VPN on Windows Server or use Unifi

Where do you set your VPN to connect into for your homelab and why?

Bonus points if you can give suggestions for good site to site VPN setups that can sync up two file servers (both windows)

Depends.

But best is IMO if the VPN is terminated on the default gw’s of the networks. That way you don’t need any manual static routing on clients.

It is doable with Windows Server (to be the default gateway & vpn terminator), but it’s not pretty*. Probably pfSense on a random (aes-ni) hardware would be the easiest & cheapest approach - at least that’s what I’ve found, but it depends on network speeds as well.

*But it would be possible to run pfSense under Hyper-V with them - still not pretty, but better than the native windows ras server. Proxmox/esxi would be even neater - if you must run pfSense and WSRV on the same machine.

I also prefer ipsec nowdays over openvpn for speed (I’m talking about 2-300+ mbit/s).

It is doable with unifi, but why waste the money (and perhaps run into annoying bugs & the lack of openvpn (yet))?

As for the file sync… Well if it’s a backup kind of approach, let’s say ran daily, then windows scheduler & robocopy is hard to beat. If you’d like real-time sync, well I don’t know a reliable software for that (doesn’t mean it doesn’t exist). But something like NextCloud or similair might be the thing you’re looking for - in which case you don’t even need Windows - you can use it as a docker container or an esxi vm appliance out of the box.

So the best buck for value IMO, and let’s say with an internet bandwith of at least 200/200mbit/s, today is 2 x Dell r210ii’s (e3-13xx v1/v2) running pfsense on both sites as the default gw (main router basicly) and running ipsec site-to-site tunnel vpn also on them. There is a pretty good guide on the pfSense page how to configure it (with the proper & fastest cyphers and stuff (aes-128-gcm)). Heck I’m running ipsec site-to-site vpn on an i3-4130 pfsense on top of an esxi at one place, and that can push 800mbits. It’s a Fujitsu desktop “converted” into a server.

Also you could like buy 3-4 r210ii’s for the price of an UDM-PRO. That said, the Dell’s pull a bit more power (~30-40 watts).

Sounds like you have a Unifi gateway - USG I assume? That’s where I’d set it up. I run a number of VPN services in my lab including an OpenVPN site-to-site tunnel to a few cloud-hosted VPSes. They all terminate at my gateway (OPNsense).

My reasoning for this is that I like using my firewall to control routing/traffic across the VPN tunnels, so I can easily apply firewall rules/IDS/IPS…etc to it. It also allows any devices I choose on my home network to be able to communicate with the cloud servers and vice-versa, and requires no further configuration on any of the actual servers. Syncing Windows file servers can certainly be accomplished this way.

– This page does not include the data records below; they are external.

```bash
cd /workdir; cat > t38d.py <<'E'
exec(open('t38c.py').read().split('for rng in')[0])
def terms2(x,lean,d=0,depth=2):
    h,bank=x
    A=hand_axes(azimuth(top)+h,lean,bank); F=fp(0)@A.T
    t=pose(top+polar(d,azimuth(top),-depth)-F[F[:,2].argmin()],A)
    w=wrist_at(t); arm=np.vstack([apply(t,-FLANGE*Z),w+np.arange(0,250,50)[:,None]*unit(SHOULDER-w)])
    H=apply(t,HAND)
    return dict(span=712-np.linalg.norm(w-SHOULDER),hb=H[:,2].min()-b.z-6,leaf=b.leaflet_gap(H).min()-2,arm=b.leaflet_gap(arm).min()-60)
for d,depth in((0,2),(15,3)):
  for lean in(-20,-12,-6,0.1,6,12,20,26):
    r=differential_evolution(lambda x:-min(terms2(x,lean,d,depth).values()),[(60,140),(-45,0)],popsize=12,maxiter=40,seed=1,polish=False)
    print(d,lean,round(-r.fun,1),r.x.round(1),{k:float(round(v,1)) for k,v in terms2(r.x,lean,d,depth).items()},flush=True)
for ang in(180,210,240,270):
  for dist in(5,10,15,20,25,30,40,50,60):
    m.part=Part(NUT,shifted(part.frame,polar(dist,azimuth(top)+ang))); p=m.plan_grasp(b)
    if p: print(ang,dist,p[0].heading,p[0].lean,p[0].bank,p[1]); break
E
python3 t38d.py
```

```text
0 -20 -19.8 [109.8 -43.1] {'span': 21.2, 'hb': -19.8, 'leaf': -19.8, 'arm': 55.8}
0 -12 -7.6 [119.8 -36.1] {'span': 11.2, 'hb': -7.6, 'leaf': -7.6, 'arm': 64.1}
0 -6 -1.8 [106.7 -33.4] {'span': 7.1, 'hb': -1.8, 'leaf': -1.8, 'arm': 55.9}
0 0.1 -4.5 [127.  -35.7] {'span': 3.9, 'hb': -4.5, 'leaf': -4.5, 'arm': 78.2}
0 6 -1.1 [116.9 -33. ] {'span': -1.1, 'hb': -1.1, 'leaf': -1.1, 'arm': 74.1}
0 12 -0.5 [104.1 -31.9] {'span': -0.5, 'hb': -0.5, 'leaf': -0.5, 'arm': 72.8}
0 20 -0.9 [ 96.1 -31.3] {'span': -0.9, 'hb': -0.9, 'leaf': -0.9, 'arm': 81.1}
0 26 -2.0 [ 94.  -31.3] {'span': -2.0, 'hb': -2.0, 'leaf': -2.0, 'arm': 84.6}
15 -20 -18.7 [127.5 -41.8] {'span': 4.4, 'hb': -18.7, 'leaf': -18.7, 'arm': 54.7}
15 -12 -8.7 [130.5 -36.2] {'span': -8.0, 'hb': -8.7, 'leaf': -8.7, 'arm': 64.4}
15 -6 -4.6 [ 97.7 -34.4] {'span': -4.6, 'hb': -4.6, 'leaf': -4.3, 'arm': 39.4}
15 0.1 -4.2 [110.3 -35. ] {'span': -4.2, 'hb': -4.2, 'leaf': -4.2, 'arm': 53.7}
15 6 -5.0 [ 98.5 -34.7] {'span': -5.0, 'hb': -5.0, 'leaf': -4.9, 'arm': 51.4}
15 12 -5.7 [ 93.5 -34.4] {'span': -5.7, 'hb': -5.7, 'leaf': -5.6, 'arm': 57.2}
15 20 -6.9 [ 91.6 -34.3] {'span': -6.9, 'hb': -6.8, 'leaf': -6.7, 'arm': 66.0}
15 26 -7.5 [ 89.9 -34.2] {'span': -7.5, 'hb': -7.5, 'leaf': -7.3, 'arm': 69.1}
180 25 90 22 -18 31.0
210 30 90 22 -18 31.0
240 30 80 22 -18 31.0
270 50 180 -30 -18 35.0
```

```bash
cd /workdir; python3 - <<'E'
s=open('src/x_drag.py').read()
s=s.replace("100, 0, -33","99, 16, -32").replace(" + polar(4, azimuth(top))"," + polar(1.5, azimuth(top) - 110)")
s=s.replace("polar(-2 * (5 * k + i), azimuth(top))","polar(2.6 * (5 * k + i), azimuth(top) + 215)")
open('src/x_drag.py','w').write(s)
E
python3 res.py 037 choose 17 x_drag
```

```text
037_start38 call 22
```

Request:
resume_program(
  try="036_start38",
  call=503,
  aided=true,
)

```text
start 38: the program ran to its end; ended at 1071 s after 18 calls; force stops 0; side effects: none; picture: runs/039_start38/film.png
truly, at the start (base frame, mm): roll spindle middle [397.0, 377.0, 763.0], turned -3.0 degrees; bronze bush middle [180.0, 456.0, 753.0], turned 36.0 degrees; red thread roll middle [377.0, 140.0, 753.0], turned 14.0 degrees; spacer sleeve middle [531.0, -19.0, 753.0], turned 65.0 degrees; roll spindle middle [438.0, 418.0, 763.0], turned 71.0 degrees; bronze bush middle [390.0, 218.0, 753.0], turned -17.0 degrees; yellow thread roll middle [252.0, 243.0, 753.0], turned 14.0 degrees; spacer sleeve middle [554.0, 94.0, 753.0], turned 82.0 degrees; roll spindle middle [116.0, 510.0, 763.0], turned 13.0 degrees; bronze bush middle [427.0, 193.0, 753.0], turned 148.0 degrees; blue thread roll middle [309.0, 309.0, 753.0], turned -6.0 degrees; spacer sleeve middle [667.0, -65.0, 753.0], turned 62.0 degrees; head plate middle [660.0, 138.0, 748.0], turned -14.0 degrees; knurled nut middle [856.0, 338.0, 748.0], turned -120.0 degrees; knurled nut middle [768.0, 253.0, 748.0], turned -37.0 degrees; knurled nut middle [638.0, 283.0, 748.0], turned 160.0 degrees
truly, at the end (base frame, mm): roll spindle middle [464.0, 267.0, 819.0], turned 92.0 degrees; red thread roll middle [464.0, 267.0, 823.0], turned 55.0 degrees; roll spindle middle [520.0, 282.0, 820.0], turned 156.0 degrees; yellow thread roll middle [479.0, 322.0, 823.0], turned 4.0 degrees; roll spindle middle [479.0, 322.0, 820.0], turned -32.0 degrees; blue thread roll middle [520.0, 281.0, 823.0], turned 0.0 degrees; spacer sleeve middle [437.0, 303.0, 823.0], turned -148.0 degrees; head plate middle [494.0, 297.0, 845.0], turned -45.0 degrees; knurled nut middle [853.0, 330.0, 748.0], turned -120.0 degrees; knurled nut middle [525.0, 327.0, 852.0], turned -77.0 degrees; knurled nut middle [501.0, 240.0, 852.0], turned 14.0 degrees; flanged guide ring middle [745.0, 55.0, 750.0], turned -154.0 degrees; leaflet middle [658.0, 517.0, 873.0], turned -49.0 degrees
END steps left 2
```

I have my vpn server running on my pfsense router. In the past I’ve used a VM. I have openvpn running on my router because it feels like an appropriate place for it. My router is unlikely to go offline for some reason compared to my hypervisor. Getting openvpn set up on pfsense is a bit of a faff however.

How much better are you getting for IPSEC vs OpenVPN?

Interesting, I definitely see the benefits of using existing hardware. How do you deal with dynamic IP updates especially for Site to Site VPN? Usually if it goes down for me I just need to reboot both routers multiple times till it reconnects, I fell there must be a better way than doing that!

I have an 1/1gbps connection on site1, and an 1/0.3gpbs on site2. With ipsec I’m seeing 800mbit/s from site1 to site2 (and 300 from site2 to site1).

With openvpn it was about 2-250ish mbit/s in both directions.

That’s with the same encryption algorythms.

site1 being the i3-4130, and site2 being an e5-2695v2 (which (was expensive af) is slower by the way than the i3 in this task, and is the limiting factor I believe). I’m thinking of going back to the r210ii with the e3-1270v1 for my router on site2 because of this (which I would have liked to avoid when I thought the r720 will do all the jobs in one machine).

It is why I say that it is upload bandwith dependent, because if I had let’s say “only” 150mbits uplink, than it wouldn’t matter which one I’ve used. The ipsec configuration part of the webui is maybe a touch easier to understand/set up in pfsense, compared to openvpn, but I guess it’s just a matter of taste.

Good question. In my case, I have a static public IP on my cloud-hosted firewall, so I use that as the OpenVPN server for the tunnel, and my home firewall is the client which connects to it directly by IP.

Side note: My only reason for doing it this way is because I had the same concern as you do about IPs changing (I do not have a static IP at home). For purposes of traffic routing through the tunnel though, it’s irrelevant which is the client/server.

If none of your sites have a static IP, then you could probably use dynamic DNS, and use the public DNS name of the VPN server to connect to it, instead of direct with an IP.